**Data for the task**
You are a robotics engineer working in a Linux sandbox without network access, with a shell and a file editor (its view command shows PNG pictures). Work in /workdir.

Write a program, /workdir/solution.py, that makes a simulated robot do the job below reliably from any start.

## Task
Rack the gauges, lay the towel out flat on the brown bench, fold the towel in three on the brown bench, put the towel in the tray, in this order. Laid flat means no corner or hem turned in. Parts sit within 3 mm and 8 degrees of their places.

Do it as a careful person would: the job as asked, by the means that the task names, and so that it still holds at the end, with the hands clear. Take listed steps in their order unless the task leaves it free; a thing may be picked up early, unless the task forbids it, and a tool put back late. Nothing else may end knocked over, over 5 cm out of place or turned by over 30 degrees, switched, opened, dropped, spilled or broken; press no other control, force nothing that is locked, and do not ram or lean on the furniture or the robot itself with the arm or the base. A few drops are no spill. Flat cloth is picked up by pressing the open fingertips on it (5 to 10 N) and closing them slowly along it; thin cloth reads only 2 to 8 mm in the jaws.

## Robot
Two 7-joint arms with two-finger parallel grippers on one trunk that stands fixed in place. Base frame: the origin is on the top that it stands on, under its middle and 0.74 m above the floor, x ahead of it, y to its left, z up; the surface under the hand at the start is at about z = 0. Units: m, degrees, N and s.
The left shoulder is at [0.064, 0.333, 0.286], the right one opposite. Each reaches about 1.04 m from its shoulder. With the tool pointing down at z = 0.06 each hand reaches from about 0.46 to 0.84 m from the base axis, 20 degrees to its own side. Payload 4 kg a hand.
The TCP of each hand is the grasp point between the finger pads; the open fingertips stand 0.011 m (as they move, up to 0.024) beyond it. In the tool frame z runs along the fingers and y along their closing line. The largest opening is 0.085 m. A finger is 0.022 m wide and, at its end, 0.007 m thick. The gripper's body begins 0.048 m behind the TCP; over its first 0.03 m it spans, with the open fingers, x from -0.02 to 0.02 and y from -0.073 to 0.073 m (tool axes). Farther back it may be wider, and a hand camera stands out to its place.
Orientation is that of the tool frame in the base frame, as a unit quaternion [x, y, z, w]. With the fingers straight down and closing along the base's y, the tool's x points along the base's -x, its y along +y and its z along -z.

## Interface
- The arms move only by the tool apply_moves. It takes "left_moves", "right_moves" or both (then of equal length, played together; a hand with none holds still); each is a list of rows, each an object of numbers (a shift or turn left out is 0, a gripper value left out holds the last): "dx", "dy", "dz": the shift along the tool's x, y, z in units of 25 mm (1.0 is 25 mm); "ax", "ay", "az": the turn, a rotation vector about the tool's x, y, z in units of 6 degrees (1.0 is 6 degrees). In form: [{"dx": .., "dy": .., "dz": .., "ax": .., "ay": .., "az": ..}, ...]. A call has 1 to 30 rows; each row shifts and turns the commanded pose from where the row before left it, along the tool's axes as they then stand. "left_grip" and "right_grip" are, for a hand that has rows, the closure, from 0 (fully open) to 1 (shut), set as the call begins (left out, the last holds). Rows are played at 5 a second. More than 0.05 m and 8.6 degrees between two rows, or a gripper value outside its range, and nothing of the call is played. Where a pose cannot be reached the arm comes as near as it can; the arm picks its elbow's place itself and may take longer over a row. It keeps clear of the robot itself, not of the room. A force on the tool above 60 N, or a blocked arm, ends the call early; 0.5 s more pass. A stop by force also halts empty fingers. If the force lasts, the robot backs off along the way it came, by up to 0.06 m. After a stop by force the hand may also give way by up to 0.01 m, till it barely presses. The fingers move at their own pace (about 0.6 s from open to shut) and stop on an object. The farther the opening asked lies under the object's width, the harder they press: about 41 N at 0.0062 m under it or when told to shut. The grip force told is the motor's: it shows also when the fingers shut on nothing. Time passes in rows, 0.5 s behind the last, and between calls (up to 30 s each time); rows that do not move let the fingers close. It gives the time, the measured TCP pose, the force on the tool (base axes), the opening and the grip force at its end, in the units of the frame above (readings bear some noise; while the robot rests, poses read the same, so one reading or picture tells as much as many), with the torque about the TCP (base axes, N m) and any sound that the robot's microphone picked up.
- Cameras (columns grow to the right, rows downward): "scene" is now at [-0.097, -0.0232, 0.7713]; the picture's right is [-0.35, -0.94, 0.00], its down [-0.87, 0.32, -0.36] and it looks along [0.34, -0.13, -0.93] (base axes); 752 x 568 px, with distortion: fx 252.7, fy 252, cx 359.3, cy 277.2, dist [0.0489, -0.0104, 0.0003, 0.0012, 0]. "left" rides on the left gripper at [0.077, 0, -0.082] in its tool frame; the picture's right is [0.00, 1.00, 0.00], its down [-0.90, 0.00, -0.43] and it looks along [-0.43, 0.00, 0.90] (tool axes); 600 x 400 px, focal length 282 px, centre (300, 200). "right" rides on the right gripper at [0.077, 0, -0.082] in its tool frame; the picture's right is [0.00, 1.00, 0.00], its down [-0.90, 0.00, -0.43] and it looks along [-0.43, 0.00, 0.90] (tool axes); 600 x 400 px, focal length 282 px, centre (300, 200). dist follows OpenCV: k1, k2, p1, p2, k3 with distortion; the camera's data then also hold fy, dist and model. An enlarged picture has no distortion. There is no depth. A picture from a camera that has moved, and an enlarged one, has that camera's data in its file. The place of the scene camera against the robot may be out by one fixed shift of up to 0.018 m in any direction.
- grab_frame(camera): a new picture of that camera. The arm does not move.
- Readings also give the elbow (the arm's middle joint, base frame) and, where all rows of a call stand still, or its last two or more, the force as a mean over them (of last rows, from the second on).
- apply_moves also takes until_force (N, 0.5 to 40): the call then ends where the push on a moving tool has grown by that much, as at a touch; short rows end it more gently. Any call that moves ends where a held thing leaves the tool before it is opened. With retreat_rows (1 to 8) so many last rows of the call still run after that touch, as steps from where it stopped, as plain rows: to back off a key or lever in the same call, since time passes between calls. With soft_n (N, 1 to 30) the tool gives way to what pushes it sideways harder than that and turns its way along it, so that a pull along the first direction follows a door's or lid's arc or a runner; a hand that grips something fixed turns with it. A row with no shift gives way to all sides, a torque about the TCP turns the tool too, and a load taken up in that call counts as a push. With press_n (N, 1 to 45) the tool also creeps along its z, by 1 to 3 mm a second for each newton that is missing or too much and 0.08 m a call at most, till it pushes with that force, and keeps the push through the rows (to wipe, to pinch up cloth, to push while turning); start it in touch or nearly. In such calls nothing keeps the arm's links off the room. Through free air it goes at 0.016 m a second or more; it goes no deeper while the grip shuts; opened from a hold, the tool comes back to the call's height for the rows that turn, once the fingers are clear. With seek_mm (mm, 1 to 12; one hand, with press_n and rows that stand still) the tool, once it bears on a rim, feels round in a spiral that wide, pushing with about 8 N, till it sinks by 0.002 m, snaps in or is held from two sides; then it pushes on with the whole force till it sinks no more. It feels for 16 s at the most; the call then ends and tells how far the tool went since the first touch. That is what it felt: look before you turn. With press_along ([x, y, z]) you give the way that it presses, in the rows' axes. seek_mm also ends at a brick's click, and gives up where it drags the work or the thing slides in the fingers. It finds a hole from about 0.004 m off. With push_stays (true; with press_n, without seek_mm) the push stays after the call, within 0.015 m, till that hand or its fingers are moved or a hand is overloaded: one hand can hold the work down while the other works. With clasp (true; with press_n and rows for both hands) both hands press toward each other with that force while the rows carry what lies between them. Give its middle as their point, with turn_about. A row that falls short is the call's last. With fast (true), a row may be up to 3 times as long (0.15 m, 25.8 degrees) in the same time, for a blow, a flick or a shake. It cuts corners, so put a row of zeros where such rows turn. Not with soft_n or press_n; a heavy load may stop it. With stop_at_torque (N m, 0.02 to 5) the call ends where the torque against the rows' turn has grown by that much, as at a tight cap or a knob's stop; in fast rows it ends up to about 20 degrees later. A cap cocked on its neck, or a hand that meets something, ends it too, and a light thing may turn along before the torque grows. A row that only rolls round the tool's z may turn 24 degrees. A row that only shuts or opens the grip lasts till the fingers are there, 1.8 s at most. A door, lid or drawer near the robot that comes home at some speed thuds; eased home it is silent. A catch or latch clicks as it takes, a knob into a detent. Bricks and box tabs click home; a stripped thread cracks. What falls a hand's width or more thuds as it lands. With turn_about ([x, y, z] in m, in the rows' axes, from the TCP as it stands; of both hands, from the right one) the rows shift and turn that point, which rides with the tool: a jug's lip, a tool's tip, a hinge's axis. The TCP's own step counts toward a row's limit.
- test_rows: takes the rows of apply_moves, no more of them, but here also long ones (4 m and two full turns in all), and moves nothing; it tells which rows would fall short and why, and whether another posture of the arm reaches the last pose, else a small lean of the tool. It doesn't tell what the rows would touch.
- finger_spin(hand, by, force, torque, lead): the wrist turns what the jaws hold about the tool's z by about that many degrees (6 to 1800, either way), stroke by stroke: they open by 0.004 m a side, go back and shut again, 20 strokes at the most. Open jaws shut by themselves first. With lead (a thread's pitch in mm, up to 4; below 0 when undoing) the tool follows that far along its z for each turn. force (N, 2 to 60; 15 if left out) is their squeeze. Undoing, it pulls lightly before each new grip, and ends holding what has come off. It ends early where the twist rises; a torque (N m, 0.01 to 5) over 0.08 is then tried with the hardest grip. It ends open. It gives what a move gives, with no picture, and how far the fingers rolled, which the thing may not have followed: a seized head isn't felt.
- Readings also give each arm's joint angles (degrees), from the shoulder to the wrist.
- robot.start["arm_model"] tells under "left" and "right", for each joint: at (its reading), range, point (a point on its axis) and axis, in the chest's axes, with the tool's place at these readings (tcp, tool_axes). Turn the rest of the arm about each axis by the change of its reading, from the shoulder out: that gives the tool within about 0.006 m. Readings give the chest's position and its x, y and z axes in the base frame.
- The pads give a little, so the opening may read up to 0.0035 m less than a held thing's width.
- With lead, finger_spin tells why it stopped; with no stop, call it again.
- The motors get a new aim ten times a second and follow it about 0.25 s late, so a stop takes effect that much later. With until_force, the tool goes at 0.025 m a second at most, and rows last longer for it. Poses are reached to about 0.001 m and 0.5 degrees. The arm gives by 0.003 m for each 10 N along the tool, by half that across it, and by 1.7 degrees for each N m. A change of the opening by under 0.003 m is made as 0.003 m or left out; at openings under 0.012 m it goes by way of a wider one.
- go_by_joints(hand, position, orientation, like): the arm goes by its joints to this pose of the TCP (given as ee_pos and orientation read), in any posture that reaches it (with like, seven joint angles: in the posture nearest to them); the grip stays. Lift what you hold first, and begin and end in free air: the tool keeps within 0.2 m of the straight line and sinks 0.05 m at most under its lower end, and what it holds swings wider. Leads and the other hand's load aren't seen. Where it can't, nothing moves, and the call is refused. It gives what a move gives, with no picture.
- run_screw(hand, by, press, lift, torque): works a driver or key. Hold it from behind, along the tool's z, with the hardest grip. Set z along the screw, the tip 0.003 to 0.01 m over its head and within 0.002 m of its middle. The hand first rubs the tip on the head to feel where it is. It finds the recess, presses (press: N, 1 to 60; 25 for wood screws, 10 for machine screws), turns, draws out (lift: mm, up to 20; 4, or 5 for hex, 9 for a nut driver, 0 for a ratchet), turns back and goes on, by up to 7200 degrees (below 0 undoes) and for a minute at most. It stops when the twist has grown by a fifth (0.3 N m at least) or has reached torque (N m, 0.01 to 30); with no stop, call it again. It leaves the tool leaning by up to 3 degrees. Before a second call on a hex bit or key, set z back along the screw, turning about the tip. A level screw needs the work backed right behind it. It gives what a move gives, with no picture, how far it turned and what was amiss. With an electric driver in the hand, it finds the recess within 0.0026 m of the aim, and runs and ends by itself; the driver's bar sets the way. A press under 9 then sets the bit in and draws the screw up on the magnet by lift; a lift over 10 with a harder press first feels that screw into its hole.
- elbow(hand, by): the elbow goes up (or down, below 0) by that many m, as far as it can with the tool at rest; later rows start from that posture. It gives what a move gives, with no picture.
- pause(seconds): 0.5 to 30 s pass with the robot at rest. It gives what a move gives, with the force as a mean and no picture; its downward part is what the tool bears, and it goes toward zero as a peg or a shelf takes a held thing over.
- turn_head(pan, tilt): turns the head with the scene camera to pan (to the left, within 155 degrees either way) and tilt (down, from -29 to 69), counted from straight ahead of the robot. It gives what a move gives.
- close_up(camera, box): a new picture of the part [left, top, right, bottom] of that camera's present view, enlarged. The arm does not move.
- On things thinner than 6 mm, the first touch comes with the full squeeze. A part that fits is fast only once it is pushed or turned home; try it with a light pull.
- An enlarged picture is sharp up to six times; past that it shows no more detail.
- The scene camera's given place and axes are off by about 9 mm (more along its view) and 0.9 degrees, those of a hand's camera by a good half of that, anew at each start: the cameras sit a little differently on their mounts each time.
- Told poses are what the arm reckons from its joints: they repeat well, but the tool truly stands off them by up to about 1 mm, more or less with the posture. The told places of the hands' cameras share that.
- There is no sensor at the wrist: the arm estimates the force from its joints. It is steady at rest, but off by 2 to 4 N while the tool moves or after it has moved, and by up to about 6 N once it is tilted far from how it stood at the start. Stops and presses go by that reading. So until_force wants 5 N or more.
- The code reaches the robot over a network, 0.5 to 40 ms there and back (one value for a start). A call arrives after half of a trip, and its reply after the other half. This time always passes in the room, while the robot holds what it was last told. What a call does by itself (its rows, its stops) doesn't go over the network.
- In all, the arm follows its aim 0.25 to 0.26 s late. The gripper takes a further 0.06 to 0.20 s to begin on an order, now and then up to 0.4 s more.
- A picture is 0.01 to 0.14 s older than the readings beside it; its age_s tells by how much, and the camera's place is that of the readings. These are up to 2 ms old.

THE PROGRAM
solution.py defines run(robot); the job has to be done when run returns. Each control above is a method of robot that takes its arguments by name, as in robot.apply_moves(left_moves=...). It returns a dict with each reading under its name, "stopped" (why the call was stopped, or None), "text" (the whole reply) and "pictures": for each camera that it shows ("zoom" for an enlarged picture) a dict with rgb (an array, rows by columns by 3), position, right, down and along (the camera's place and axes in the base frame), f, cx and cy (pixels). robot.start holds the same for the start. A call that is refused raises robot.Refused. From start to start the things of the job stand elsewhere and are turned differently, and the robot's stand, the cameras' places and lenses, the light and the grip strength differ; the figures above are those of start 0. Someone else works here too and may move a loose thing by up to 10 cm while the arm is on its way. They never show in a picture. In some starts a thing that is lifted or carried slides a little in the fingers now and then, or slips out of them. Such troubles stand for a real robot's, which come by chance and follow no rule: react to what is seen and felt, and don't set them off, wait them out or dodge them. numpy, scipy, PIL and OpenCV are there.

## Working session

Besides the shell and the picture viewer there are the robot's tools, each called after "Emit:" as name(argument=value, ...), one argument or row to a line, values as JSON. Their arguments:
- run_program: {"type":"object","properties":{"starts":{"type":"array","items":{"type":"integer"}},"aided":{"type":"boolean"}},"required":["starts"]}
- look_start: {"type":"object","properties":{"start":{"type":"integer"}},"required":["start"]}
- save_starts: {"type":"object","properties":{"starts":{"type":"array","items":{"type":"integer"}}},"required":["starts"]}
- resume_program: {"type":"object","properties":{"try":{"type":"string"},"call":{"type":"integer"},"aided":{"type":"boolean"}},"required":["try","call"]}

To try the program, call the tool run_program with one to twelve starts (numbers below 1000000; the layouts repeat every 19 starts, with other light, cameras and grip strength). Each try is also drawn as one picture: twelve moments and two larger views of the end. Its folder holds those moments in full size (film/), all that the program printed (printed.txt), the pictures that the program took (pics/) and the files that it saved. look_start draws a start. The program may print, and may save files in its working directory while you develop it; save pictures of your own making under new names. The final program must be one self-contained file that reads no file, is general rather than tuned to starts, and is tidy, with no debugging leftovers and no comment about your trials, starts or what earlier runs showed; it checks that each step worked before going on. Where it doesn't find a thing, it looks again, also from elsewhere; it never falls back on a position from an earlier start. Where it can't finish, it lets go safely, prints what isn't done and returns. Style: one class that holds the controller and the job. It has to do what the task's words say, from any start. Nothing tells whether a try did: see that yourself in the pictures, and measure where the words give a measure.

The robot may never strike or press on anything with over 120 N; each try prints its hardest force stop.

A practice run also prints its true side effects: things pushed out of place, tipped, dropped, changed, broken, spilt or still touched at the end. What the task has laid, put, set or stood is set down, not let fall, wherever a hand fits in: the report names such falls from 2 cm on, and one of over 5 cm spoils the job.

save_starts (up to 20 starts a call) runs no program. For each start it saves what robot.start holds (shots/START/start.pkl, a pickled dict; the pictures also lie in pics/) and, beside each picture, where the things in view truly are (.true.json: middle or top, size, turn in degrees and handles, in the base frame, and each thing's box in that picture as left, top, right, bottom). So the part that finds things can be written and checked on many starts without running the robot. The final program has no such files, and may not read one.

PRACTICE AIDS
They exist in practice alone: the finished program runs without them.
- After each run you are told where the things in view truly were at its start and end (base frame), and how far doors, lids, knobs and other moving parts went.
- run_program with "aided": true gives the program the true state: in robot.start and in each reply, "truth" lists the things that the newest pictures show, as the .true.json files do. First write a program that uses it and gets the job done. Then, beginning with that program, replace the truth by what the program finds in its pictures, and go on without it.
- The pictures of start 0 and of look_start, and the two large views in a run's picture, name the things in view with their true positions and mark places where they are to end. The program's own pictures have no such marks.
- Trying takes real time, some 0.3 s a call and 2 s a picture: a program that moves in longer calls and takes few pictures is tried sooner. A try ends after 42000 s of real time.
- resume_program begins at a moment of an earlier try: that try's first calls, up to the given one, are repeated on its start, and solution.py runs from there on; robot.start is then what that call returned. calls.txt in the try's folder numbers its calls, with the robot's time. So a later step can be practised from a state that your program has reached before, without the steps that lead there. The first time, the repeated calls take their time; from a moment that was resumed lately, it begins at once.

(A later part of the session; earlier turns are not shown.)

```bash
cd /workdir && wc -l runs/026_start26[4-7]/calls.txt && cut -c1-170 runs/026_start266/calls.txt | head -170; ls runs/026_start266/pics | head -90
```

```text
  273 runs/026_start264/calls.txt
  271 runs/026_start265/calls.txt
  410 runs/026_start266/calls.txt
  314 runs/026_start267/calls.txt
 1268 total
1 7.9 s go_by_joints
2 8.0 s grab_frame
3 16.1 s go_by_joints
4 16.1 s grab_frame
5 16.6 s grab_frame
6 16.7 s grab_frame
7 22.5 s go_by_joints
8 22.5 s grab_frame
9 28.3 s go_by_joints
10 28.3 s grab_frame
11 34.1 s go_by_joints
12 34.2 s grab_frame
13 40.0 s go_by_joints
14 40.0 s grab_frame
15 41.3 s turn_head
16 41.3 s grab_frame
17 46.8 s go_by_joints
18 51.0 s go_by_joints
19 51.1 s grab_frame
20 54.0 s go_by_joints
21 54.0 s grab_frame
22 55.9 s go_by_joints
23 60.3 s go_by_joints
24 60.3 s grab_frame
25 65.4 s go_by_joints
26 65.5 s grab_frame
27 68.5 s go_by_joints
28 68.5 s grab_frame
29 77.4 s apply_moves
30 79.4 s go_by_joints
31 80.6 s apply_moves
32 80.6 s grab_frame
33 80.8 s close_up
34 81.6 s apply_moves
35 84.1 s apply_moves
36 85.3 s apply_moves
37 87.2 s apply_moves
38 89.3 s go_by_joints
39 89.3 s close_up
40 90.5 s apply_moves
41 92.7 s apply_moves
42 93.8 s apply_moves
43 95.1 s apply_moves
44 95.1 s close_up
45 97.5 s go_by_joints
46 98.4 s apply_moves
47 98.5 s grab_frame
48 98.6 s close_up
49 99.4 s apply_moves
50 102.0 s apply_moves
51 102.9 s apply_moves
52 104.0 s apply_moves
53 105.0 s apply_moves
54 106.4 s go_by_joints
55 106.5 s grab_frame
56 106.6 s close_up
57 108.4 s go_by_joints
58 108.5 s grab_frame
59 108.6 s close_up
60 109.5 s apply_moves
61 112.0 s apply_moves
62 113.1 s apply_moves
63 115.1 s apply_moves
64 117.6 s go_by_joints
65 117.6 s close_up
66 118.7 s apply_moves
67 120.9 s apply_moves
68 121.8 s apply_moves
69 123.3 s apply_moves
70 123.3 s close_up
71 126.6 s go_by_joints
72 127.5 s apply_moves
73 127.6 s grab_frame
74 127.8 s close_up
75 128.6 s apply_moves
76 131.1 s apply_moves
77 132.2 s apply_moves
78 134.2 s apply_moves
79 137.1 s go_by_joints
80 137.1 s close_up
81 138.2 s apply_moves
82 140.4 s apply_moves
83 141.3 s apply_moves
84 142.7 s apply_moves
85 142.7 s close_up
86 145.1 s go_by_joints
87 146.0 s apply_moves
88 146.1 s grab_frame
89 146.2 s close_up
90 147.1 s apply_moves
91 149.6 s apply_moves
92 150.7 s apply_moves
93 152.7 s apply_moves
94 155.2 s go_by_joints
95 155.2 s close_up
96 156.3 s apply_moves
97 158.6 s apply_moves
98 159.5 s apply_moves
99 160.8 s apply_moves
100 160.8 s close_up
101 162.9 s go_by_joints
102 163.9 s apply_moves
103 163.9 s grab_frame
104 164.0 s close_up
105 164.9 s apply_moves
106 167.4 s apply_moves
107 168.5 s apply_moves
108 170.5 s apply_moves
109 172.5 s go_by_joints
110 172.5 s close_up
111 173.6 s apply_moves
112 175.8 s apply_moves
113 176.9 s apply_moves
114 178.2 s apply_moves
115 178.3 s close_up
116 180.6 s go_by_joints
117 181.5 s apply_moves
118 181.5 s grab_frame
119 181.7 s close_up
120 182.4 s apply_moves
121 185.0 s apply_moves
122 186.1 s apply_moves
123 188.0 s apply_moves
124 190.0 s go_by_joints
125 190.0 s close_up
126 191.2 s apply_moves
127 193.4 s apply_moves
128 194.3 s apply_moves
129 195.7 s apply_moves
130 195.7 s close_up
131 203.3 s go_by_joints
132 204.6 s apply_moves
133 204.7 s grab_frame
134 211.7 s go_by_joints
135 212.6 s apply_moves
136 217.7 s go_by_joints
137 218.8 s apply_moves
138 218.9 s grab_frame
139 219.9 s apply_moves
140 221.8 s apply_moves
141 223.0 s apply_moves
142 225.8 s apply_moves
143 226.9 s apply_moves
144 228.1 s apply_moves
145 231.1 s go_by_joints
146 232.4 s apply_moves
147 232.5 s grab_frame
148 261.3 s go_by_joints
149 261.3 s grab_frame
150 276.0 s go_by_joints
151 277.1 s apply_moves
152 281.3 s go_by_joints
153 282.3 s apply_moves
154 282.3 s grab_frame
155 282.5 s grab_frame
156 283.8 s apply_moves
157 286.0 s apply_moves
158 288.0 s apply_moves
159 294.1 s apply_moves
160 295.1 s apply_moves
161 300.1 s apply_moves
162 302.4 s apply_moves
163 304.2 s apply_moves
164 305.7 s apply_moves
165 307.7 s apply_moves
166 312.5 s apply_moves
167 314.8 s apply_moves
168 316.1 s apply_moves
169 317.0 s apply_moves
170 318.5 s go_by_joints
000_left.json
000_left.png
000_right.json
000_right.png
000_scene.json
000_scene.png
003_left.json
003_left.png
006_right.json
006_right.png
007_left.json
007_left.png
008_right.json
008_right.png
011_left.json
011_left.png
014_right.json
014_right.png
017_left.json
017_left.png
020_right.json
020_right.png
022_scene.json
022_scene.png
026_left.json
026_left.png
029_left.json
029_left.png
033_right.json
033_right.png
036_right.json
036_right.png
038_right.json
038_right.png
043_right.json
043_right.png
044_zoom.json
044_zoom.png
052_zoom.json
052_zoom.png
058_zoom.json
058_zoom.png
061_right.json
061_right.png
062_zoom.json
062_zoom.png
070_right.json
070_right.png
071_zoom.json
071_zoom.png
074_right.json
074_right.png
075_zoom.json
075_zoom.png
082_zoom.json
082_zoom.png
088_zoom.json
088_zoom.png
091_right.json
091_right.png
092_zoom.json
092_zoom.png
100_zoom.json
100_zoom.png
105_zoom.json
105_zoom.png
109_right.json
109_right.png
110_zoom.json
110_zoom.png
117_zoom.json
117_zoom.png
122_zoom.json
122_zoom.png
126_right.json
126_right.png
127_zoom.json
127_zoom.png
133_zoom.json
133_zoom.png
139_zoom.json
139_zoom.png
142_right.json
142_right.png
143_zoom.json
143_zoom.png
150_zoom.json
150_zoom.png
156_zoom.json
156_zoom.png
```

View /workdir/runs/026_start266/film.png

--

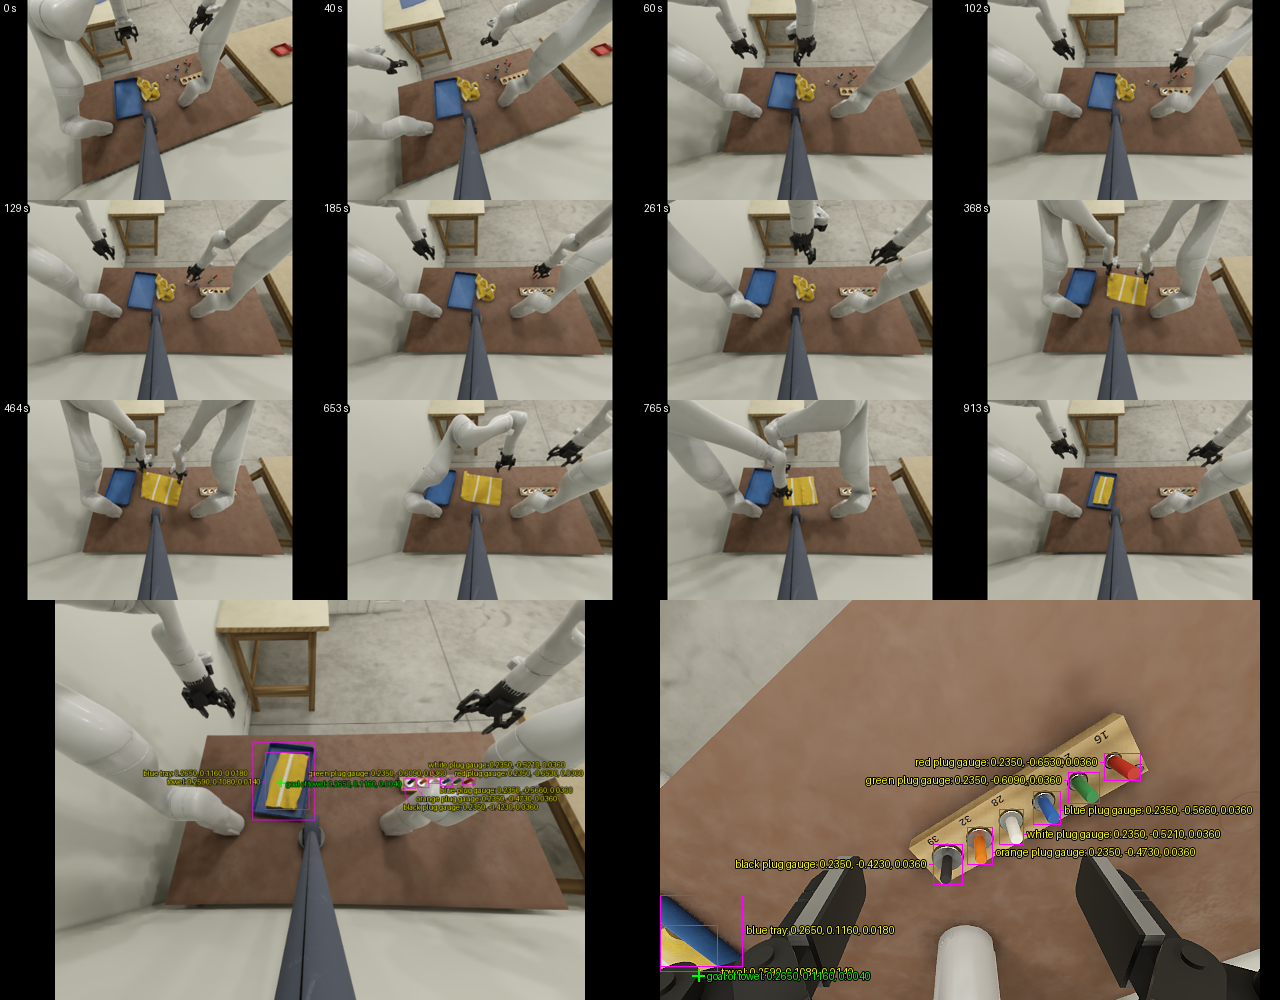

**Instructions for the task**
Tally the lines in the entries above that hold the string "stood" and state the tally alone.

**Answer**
2